Они замолчали. Густо светились огни селенья, горевшие и близко и далеко друг от друга, как они. Мокрая трава холодила спину. Иларио глядел в небо, она рвала травинки, куда достигала ее загорелая рука.
— На самом-то деле, — наконец сказала она, — новая, столичная любовь лучше старой, захолустной. Красивая она, я думаю, и волосы у нее хороши, и глаза…
— Ты мне скажи, зачем этот тип прямо висел на стойке, если в твоей постели не спал?
— Разрешила бы я… — Иларио глядел на нее и даже приподнялся было, но она удержала его. — Но я всегда ему отказывала, а что до знака…
— Какого еще знака? — прорычал погонщик.
— До знака истинной любви. — Она расхохоталась, сверкая зубами, откинула голову, встряхнула волосами, чтобы их приласкал ветер. — Да не глупи ты, это я про машинку говорю, он мне машинку всучивал…
Иларио снова сел поближе к ней, и лицо у него стало и мрачней и спокойней…
— Ах, дурачок, ума нету, сам ведь знаешь, что он машинки продает, и меня обхаживал, рассрочку предлагал — недорого, мол, она сама себя окупит, то да се… Знал ты это, сам намекнул. Я же слышала, как ты говорил, что нынче не паучьим зельем обольщают, а ножной швейной машинкой.
— Ну, не он один к тебе ходил…
— Вот и верно. Как-то зашли две американки, страшнее мужиков, в штанах, красота да и только! Все про того и спрашивали, который тут неподалеку ножом на коре свое имя вырезал. Я ничего о нем не знала, они и ушли, сгинули, в тетрадки ничего не написали. Лопочут по-своему, водку хлещут, как ноду. Стопки им мало, большой стакан спросили. А потом беспорядок в городе вышел, одну чуть лошадь не убила, волокла по земле. Ты-то знаешь про этого, кто он такой?
— Знаю, да не скажу.

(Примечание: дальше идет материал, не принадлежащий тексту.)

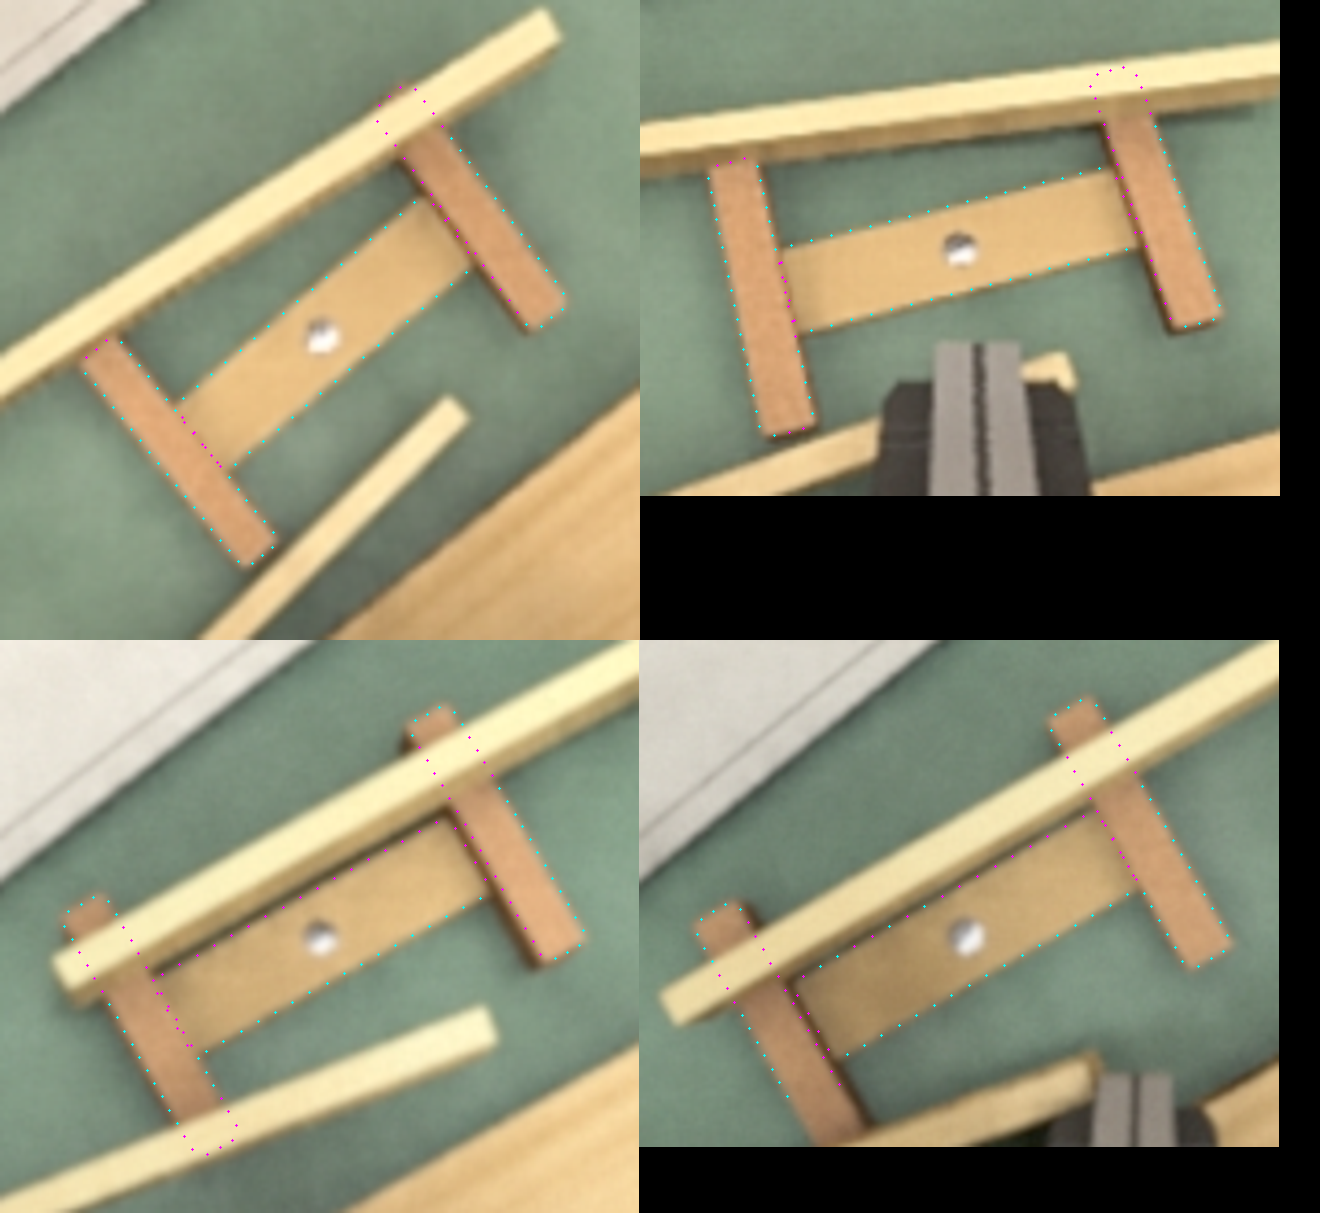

Это моя тайна.
— Да и на что мне? Зовут его Нило, тебя он звал Черный, я зову Черненький, он на дереве имя свое вырезал, и хватит с меня.
Капли росы падали на устланную травами землю, а с ними, облачками небесных часов, тихо шлепались плоды манго, словно отягченная ветвь измеряла меткими ударами быстротечное время.
Иларио Сакайон был совсем маленьким, когда в Сан-Мигель Акатан приехал торговец с рекомендательным письмом к его отцу. Сакайон-старший гулял с ним, долго беседовал и сказал, вернувшись, что фамилия его Нил и продает он швейные машинки. На следующий день этот Нил и пришел к Сакайонам и поиграл с ребенком, с Иларио. Тот глядел на него и глядел, потом потрогал его, тронул брюки, и дружбу скрепила монета, которую Нил сунул в его ручонку, и табачный поцелуй, запечатленный на детской щеке.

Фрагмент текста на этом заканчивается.